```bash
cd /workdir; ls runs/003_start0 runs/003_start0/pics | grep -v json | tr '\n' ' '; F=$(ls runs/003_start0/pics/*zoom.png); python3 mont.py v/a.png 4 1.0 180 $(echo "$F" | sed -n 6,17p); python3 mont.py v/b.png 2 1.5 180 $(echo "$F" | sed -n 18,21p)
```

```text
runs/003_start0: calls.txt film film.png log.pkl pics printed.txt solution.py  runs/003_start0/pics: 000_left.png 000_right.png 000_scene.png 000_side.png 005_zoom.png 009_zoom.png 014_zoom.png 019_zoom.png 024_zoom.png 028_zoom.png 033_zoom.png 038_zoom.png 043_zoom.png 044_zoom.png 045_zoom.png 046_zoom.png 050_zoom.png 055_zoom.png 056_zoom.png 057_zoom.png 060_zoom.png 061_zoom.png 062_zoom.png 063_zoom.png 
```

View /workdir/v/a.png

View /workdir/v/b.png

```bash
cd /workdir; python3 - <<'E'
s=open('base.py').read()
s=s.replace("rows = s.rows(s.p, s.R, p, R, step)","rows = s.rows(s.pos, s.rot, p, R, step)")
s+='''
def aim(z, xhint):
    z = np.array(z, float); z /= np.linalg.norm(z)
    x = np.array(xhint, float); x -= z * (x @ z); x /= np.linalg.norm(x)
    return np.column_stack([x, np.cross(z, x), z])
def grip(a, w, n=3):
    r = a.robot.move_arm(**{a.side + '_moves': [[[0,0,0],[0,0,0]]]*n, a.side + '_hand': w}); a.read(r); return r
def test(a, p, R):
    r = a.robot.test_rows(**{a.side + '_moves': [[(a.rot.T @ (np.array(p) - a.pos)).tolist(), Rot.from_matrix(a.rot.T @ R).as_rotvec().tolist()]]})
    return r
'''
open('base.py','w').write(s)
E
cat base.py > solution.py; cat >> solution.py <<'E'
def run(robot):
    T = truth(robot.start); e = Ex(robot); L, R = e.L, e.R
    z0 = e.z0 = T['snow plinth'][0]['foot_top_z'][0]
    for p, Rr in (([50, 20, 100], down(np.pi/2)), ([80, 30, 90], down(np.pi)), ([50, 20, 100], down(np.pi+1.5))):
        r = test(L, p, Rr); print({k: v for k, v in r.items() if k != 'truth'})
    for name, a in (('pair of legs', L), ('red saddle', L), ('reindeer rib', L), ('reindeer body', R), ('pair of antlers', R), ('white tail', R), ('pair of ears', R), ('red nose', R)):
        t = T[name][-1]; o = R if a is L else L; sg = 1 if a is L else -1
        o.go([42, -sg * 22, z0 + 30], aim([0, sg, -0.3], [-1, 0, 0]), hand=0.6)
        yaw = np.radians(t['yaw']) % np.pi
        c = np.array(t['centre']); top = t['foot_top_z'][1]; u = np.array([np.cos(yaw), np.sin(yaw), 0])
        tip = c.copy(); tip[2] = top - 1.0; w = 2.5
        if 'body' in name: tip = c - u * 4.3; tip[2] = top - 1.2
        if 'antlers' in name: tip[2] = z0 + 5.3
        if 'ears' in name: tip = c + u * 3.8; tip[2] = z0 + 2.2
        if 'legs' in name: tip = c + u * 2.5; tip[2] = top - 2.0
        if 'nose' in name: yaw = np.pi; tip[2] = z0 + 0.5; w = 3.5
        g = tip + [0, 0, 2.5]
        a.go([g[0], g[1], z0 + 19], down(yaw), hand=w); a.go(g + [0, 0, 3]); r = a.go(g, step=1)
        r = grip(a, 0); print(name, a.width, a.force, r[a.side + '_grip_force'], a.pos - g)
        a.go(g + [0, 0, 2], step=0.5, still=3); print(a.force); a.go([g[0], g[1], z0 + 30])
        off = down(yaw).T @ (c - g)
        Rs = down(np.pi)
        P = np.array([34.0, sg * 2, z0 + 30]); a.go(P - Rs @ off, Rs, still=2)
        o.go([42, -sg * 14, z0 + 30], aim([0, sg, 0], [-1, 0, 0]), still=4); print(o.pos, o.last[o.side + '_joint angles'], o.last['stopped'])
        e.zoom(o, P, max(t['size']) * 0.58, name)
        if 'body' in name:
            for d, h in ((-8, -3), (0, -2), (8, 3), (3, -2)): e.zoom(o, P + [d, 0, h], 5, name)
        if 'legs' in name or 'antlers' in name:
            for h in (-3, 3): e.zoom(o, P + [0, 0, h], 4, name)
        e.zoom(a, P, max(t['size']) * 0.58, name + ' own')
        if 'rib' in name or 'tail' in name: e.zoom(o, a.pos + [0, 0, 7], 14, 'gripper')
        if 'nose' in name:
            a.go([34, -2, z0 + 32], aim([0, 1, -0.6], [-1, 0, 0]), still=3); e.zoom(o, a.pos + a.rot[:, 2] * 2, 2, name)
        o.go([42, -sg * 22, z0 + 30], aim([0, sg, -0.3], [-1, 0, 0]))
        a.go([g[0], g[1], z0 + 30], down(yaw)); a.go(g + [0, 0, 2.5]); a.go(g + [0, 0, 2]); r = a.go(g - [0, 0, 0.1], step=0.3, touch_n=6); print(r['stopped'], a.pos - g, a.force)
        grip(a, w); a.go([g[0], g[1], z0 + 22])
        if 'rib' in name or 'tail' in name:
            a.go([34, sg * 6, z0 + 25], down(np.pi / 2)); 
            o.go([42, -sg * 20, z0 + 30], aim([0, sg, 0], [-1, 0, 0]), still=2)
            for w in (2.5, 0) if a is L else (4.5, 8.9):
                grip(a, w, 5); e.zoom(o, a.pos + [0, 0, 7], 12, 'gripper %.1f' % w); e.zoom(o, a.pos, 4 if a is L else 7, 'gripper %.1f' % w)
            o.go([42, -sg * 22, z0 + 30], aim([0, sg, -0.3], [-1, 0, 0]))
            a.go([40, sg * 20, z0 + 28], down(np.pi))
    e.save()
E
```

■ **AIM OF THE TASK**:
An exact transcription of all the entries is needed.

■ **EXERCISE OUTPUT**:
```bash
cd /workdir; ls runs/003_start0 runs/003_start0/pics | grep -v json | tr '\n' ' '; F=$(ls runs/003_start0/pics/*zoom.png); python3 mont.py v/a.png 4 1.0 180 $(echo "$F" | sed -n 6,17p); python3 mont.py v/b.png 2 1.5 180 $(echo "$F" | sed -n 18,21p)
```

```text
runs/003_start0: calls.txt film film.png log.pkl pics printed.txt solution.py  runs/003_start0/pics: 000_left.png 000_right.png 000_scene.png 000_side.png 005_zoom.png 009_zoom.png 014_zoom.png 019_zoom.png 024_zoom.png 028_zoom.png 033_zoom.png 038_zoom.png 043_zoom.png 044_zoom.png 045_zoom.png 046_zoom.png 050_zoom.png 055_zoom.png 056_zoom.png 057_zoom.png 060_zoom.png 061_zoom.png 062_zoom.png 063_zoom.png 
```

View /workdir/v/a.png

View /workdir/v/b.png

```bash
cd /workdir; python3 - <<'E'
s=open('base.py').read()
s=s.replace("rows = s.rows(s.p, s.R, p, R, step)","rows = s.rows(s.pos, s.rot, p, R, step)")
s+='''
def aim(z, xhint):
    z = np.array(z, float); z /= np.linalg.norm(z)
    x = np.array(xhint, float); x -= z * (x @ z); x /= np.linalg.norm(x)
    return np.column_stack([x, np.cross(z, x), z])
def grip(a, w, n=3):
    r = a.robot.move_arm(**{a.side + '_moves': [[[0,0,0],[0,0,0]]]*n, a.side + '_hand': w}); a.read(r); return r
def test(a, p, R):
    r = a.robot.test_rows(**{a.side + '_moves': [[(a.rot.T @ (np.array(p) - a.pos)).tolist(), Rot.from_matrix(a.rot.T @ R).as_rotvec().tolist()]]})
    return r
'''
open('base.py','w').write(s)
E
cat base.py > solution.py; cat >> solution.py <<'E'
def run(robot):
    T = truth(robot.start); e = Ex(robot); L, R = e.L, e.R
    z0 = e.z0 = T['snow plinth'][0]['foot_top_z'][0]
    for p, Rr in (([50, 20, 100], down(np.pi/2)), ([80, 30, 90], down(np.pi)), ([50, 20, 100], down(np.pi+1.5))):
        r = test(L, p, Rr); print({k: v for k, v in r.items() if k != 'truth'})
    for name, a in (('pair of legs', L), ('red saddle', L), ('reindeer rib', L), ('reindeer body', R), ('pair of antlers', R), ('white tail', R), ('pair of ears', R), ('red nose', R)):
        t = T[name][-1]; o = R if a is L else L; sg = 1 if a is L else -1
        o.go([42, -sg * 22, z0 + 30], aim([0, sg, -0.3], [-1, 0, 0]), hand=0.6)
        yaw = np.radians(t['yaw']) % np.pi
        c = np.array(t['centre']); top = t['foot_top_z'][1]; u = np.array([np.cos(yaw), np.sin(yaw), 0])
        tip = c.copy(); tip[2] = top - 1.0; w = 2.5
        if 'body' in name: tip = c - u * 4.3; tip[2] = top - 1.2
        if 'antlers' in name: tip[2] = z0 + 5.3
        if 'ears' in name: tip = c + u * 3.8; tip[2] = z0 + 2.2
        if 'legs' in name: tip = c + u * 2.5; tip[2] = top - 2.0
        if 'nose' in name: yaw = np.pi; tip[2] = z0 + 0.5; w = 3.5
        g = tip + [0, 0, 2.5]
        a.go([g[0], g[1], z0 + 19], down(yaw), hand=w); a.go(g + [0, 0, 3]); r = a.go(g, step=1)
        r = grip(a, 0); print(name, a.width, a.force, r[a.side + '_grip_force'], a.pos - g)
        a.go(g + [0, 0, 2], step=0.5, still=3); print(a.force); a.go([g[0], g[1], z0 + 30])
        off = down(yaw).T @ (c - g)
        Rs = down(np.pi)
        P = np.array([34.0, sg * 2, z0 + 30]); a.go(P - Rs @ off, Rs, still=2)
        o.go([42, -sg * 14, z0 + 30], aim([0, sg, 0], [-1, 0, 0]), still=4); print(o.pos, o.last[o.side + '_joint angles'], o.last['stopped'])
        e.zoom(o, P, max(t['size']) * 0.58, name)
        if 'body' in name:
            for d, h in ((-8, -3), (0, -2), (8, 3), (3, -2)): e.zoom(o, P + [d, 0, h], 5, name)
        if 'legs' in name or 'antlers' in name:
            for h in (-3, 3): e.zoom(o, P + [0, 0, h], 4, name)
        e.zoom(a, P, max(t['size']) * 0.58, name + ' own')
        if 'rib' in name or 'tail' in name: e.zoom(o, a.pos + [0, 0, 7], 14, 'gripper')
        if 'nose' in name:
            a.go([34, -2, z0 + 32], aim([0, 1, -0.6], [-1, 0, 0]), still=3); e.zoom(o, a.pos + a.rot[:, 2] * 2, 2, name)
        o.go([42, -sg * 22, z0 + 30], aim([0, sg, -0.3], [-1, 0, 0]))
        a.go([g[0], g[1], z0 + 30], down(yaw)); a.go(g + [0, 0, 2.5]); a.go(g + [0, 0, 2]); r = a.go(g - [0, 0, 0.1], step=0.3, touch_n=6); print(r['stopped'], a.pos - g, a.force)
        grip(a, w); a.go([g[0], g[1], z0 + 22])
        if 'rib' in name or 'tail' in name:
            a.go([34, sg * 6, z0 + 25], down(np.pi / 2)); 
            o.go([42, -sg * 20, z0 + 30], aim([0, sg, 0], [-1, 0, 0]), still=2)
            for w in (2.5, 0) if a is L else (4.5, 8.9):
                grip(a, w, 5); e.zoom(o, a.pos + [0, 0, 7], 12, 'gripper %.1f' % w); e.zoom(o, a.pos, 4 if a is L else 7, 'gripper %.1f' % w)
            o.go([42, -sg * 22, z0 + 30], aim([0, sg, -0.3], [-1, 0, 0]))
            a.go([40, sg * 20, z0 + 28], down(np.pi))
    e.save()
E
```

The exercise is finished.